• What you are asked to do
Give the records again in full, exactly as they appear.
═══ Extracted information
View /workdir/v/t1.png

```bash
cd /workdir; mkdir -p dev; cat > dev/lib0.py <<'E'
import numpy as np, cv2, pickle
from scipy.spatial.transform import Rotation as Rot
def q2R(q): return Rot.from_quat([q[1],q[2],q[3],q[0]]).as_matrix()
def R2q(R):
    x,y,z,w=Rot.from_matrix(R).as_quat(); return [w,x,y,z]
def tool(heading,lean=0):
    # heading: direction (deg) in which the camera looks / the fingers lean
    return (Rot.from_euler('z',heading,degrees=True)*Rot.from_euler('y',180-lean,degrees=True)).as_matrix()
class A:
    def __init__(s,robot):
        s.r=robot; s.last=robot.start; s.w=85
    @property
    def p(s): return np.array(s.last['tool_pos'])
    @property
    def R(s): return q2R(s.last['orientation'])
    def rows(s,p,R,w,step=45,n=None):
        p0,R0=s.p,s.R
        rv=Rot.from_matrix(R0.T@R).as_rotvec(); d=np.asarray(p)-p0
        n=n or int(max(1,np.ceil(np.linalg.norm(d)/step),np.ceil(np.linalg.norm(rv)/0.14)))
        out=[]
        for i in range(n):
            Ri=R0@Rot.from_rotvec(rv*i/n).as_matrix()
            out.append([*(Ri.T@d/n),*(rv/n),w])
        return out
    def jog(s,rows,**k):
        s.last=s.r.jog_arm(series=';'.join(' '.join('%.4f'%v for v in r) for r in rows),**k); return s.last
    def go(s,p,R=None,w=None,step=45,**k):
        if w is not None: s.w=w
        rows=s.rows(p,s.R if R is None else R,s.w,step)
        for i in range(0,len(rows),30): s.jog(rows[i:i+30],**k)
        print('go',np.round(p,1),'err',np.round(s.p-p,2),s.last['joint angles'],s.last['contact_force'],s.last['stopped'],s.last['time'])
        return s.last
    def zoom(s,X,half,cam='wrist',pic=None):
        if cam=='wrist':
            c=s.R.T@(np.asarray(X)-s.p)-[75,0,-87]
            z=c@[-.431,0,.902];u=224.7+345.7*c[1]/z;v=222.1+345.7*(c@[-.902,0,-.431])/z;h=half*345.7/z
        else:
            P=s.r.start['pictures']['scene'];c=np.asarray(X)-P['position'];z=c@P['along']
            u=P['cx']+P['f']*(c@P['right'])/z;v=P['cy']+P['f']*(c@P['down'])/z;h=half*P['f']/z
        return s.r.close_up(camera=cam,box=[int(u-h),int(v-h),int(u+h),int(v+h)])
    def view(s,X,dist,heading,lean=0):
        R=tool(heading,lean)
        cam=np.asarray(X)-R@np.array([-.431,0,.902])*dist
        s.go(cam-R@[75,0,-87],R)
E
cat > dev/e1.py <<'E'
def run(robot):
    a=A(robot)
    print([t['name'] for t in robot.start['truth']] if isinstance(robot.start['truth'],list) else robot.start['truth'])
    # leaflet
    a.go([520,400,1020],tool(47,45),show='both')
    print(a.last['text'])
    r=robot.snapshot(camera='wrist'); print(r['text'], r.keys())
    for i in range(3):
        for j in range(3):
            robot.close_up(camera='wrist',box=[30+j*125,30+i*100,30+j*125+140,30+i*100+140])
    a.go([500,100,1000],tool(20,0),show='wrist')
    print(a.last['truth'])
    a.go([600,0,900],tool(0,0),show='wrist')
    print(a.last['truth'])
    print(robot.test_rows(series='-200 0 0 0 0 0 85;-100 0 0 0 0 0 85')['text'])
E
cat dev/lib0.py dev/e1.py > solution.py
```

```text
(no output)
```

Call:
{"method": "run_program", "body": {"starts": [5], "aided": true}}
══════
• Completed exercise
View /workdir/v/t1.png

```bash
cd /workdir; mkdir -p dev; cat > dev/lib0.py <<'E'
import numpy as np, cv2, pickle
from scipy.spatial.transform import Rotation as Rot
def q2R(q): return Rot.from_quat([q[1],q[2],q[3],q[0]]).as_matrix()
def R2q(R):
    x,y,z,w=Rot.from_matrix(R).as_quat(); return [w,x,y,z]
def tool(heading,lean=0):
    # heading: direction (deg) in which the camera looks / the fingers lean
    return (Rot.from_euler('z',heading,degrees=True)*Rot.from_euler('y',180-lean,degrees=True)).as_matrix()
class A:
    def __init__(s,robot):
        s.r=robot; s.last=robot.start; s.w=85
    @property
    def p(s): return np.array(s.last['tool_pos'])
    @property
    def R(s): return q2R(s.last['orientation'])
    def rows(s,p,R,w,step=45,n=None):
        p0,R0=s.p,s.R
        rv=Rot.from_matrix(R0.T@R).as_rotvec(); d=np.asarray(p)-p0
        n=n or int(max(1,np.ceil(np.linalg.norm(d)/step),np.ceil(np.linalg.norm(rv)/0.14)))
        out=[]
        for i in range(n):
            Ri=R0@Rot.from_rotvec(rv*i/n).as_matrix()
            out.append([*(Ri.T@d/n),*(rv/n),w])
        return out
    def jog(s,rows,**k):
        s.last=s.r.jog_arm(series=';'.join(' '.join('%.4f'%v for v in r) for r in rows),**k); return s.last
    def go(s,p,R=None,w=None,step=45,**k):
        if w is not None: s.w=w
        rows=s.rows(p,s.R if R is None else R,s.w,step)
        for i in range(0,len(rows),30): s.jog(rows[i:i+30],**k)
        print('go',np.round(p,1),'err',np.round(s.p-p,2),s.last['joint angles'],s.last['contact_force'],s.last['stopped'],s.last['time'])
        return s.last
    def zoom(s,X,half,cam='wrist',pic=None):
        if cam=='wrist':
            c=s.R.T@(np.asarray(X)-s.p)-[75,0,-87]
            z=c@[-.431,0,.902];u=224.7+345.7*c[1]/z;v=222.1+345.7*(c@[-.902,0,-.431])/z;h=half*345.7/z
        else:
            P=s.r.start['pictures']['scene'];c=np.asarray(X)-P['position'];z=c@P['along']
            u=P['cx']+P['f']*(c@P['right'])/z;v=P['cy']+P['f']*(c@P['down'])/z;h=half*P['f']/z
        return s.r.close_up(camera=cam,box=[int(u-h),int(v-h),int(u+h),int(v+h)])
    def view(s,X,dist,heading,lean=0):
        R=tool(heading,lean)
        cam=np.asarray(X)-R@np.array([-.431,0,.902])*dist
        s.go(cam-R@[75,0,-87],R)
E
cat > dev/e1.py <<'E'
def run(robot):
    a=A(robot)
    print([t['name'] for t in robot.start['truth']] if isinstance(robot.start['truth'],list) else robot.start['truth'])
    # leaflet
    a.go([520,400,1020],tool(47,45),show='both')
    print(a.last['text'])
    r=robot.snapshot(camera='wrist'); print(r['text'], r.keys())
    for i in range(3):
        for j in range(3):
            robot.close_up(camera='wrist',box=[30+j*125,30+i*100,30+j*125+140,30+i*100+140])
    a.go([500,100,1000],tool(20,0),show='wrist')
    print(a.last['truth'])
    a.go([600,0,900],tool(0,0),show='wrist')
    print(a.last['truth'])
    print(robot.test_rows(series='-200 0 0 0 0 0 85;-100 0 0 0 0 0 85')['text'])
E
cat dev/lib0.py dev/e1.py > solution.py
```

```text
(no output)
```

Call:
{"method": "run_program", "body": {"starts": [5], "aided": true}}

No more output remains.